As men, we all know the importance of getting our prostates checked. Prostate cancer awareness is at an all-time high, and early diagnosis is the best way to ensure successful recovery.
However, knowing we should get a prostate check, doesn’t mean every man will get a prostate check.
Embarrassment, fear and laziness are just of the reasons for putting it off, but the reality is that it’s a quick procedure that might just save your life.
Christian Brown is consultant urological surgeon at The Prostate Centre, part of HCA Healthcare UK. We asked him to explain when to get checked, what to expect at a prostate screening, and what happens next.
The early signs and symptoms of prostate cancer
Many men with early prostate cancer have no symptoms at all. Prostate cancer can be identified by screening with a PSA (Prostate Specific Antigen) blood test and further investigations, or picked up by chance when investigating other men’s health issues such as difficulty passing urine or sexual dysfunction.
Most men will get symptoms from their prostate as they get older. These symptoms should never be ignored and should always be checked out by a doctor. These symptoms are usually due to the age-related benign enlargement of the prostate (BPH – Benign Prostatic Hyperplasia) but sometimes prostate cancer can be the cause.
These symptoms include going to the toilet more often, getting up at night, a weak stream, feeling that the bladder doesn’t completely empty, or the need to go quickly or urgently.
Less common symptoms are blood in the urine or semen, erectile dysfunction and pain in the prostate or bones such as new severe back pain. Men should always speak to their GP or see a urologist if they experience any of these.
What to expect during prostate cancer screening
One in eight men in the UK will be diagnosed with prostate cancer at some point in their lifetime. Some men may go and see their GP or a urologist to get a prostate check-up, or have screening for prostate conditions such as benign enlargement (BPH) or cancer. This is particularly important in men who have a family history of prostate cancer, for example a brother or father with a diagnosis, or if they are in a higher risk group such as being black or have a family history of breast or ovarian cancer.
The doctor will ask questions about symptoms and risk factors and then perform a digital rectal examination or DRE. This is not painful and takes very little time. It will give the doctor information about the size of the prostate and if there are any nodules or concerns.
Many men feel embarrassed about talking about these issues and being examined, but there is no need. Doctors are very used to talking and seeing men with these issues and concerns. The doctor will also perform a PSA blood test. If the level is raised or if the prostate feels abnormal, an onward referral to a urologist will be made.
What happens next if you’ve received a high PSA result
If the PSA is high, it needs to be investigated. Most men won’t have prostate cancer, but still need to see a urologist to have a thorough evaluation. Initially the examination may be repeated and other investigation may be performed to investigate if there is a blockage from an enlarging prostate. This usually involves passing urine in to a machine to look at the flow.
Most men will have an MRI scan of the prostate.

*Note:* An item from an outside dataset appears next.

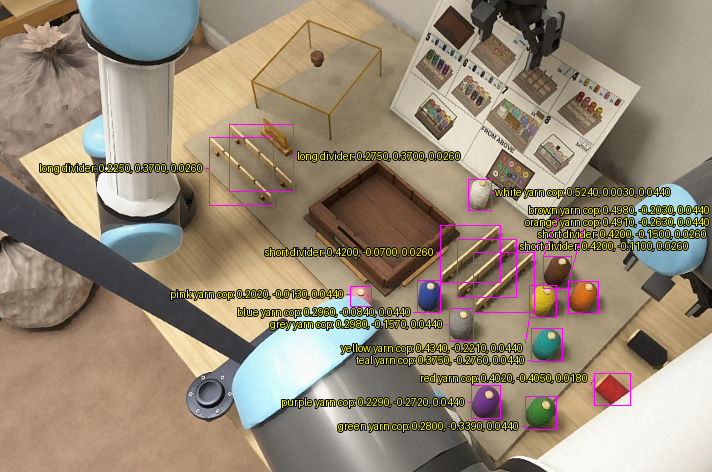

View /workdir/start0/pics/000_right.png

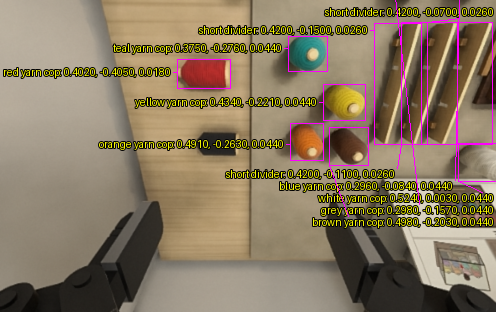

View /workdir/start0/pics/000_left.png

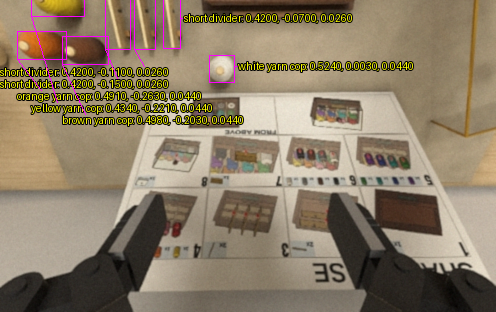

This technology allows urologists to look at the prostate in more details and see if there are any abnormal areas that require a biopsy. Some men who don’t have an initial biopsy may need to have follow up PSA blood test or another MRI 6-12 months later.
If the urologist thinks a biopsy is needed, this is arranged and can be performed under either local or general anaesthetic. It involves placing a thin needle into the prostate and taking tiny amount of prostate to be analysed under a microscope. The prostate is accessed through the perineum (flat skin between the base of the scrotum and anal opening). There are no cuts made and biopsies are performed routinely as day cases.
Results usually take a week to come back and if positive there would be a discussion about treatment with a urologist and oncologist. Treatments for early prostate cancer are very successful, with high cure rates.